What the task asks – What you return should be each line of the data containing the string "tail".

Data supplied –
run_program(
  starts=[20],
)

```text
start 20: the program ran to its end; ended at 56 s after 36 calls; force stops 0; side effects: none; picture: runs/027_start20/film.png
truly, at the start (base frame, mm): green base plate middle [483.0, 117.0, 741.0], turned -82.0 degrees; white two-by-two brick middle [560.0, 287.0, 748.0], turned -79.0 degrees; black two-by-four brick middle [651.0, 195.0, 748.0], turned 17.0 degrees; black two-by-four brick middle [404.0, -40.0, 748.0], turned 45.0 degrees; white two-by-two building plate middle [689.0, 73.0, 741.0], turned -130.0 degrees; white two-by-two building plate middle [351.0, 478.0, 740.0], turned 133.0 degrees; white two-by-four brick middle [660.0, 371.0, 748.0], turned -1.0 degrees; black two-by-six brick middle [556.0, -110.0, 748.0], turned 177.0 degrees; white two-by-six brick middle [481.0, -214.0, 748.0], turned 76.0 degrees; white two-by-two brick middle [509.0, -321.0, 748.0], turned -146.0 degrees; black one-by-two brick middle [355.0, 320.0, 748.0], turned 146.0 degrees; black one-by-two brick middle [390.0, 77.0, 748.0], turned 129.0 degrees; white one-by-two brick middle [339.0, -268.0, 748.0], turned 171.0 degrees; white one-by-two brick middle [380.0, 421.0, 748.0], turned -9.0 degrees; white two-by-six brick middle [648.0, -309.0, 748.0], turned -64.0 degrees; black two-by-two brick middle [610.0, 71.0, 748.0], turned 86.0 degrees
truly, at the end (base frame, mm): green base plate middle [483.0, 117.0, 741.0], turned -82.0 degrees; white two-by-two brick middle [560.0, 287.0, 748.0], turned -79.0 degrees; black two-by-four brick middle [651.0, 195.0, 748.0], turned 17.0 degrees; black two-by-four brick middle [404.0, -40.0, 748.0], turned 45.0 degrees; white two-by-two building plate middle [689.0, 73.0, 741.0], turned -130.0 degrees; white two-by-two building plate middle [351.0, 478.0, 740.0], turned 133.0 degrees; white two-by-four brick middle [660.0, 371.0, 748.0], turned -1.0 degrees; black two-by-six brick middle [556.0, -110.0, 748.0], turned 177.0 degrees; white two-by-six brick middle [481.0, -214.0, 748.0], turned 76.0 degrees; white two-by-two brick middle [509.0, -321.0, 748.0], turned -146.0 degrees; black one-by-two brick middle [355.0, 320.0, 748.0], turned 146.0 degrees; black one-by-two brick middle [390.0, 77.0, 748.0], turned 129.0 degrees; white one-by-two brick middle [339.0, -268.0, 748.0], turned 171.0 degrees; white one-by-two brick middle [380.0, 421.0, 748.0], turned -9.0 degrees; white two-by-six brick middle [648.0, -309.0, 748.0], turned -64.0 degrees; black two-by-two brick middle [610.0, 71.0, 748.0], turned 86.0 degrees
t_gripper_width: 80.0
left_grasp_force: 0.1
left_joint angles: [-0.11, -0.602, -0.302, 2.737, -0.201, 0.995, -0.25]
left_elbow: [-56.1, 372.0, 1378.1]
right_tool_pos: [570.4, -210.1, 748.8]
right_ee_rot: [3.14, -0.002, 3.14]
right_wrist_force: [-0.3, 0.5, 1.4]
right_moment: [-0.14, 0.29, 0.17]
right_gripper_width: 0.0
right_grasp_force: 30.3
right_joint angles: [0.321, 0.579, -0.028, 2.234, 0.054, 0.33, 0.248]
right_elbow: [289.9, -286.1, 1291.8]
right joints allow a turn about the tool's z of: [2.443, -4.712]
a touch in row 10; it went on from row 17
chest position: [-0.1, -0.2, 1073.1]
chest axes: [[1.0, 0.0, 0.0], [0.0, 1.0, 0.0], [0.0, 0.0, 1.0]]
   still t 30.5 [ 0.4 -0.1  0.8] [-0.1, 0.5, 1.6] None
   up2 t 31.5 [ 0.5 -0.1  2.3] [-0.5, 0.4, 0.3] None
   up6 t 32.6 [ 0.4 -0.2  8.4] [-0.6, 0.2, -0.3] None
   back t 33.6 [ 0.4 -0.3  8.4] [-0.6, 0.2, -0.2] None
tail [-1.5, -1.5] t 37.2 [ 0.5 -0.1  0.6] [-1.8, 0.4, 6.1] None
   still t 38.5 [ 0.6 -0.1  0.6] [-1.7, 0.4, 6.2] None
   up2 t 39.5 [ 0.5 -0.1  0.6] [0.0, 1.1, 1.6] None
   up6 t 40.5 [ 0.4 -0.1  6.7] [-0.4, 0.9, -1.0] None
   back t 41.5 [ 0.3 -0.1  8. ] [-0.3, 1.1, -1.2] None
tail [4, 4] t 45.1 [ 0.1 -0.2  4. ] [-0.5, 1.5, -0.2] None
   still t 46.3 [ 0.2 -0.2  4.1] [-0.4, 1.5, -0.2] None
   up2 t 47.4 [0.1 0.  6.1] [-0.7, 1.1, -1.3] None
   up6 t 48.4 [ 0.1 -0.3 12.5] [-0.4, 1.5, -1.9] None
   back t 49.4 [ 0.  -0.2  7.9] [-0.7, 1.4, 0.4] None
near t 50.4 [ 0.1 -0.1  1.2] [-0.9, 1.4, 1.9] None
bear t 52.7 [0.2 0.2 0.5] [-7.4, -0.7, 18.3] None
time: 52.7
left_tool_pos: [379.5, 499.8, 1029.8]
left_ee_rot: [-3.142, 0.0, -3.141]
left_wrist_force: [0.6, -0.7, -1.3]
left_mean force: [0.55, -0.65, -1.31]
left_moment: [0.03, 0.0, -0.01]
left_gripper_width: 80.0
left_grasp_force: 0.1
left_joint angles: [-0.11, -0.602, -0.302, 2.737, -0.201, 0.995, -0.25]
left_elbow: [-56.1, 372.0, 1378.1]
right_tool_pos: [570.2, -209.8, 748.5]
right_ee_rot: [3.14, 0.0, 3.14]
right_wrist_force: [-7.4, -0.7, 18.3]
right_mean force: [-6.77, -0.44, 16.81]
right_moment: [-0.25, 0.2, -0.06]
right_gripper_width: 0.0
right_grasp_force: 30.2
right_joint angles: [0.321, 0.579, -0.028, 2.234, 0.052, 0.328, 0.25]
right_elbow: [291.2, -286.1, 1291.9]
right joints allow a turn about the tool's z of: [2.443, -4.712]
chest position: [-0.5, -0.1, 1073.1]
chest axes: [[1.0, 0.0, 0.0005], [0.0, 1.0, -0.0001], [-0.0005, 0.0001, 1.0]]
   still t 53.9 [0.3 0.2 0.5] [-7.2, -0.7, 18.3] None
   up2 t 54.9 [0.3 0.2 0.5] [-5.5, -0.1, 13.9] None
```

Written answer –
tail [-1.5, -1.5] t 37.2 [ 0.5 -0.1  0.6] [-1.8, 0.4, 6.1] None
tail [4, 4] t 45.1 [ 0.1 -0.2  4. ] [-0.5, 1.5, -0.2] None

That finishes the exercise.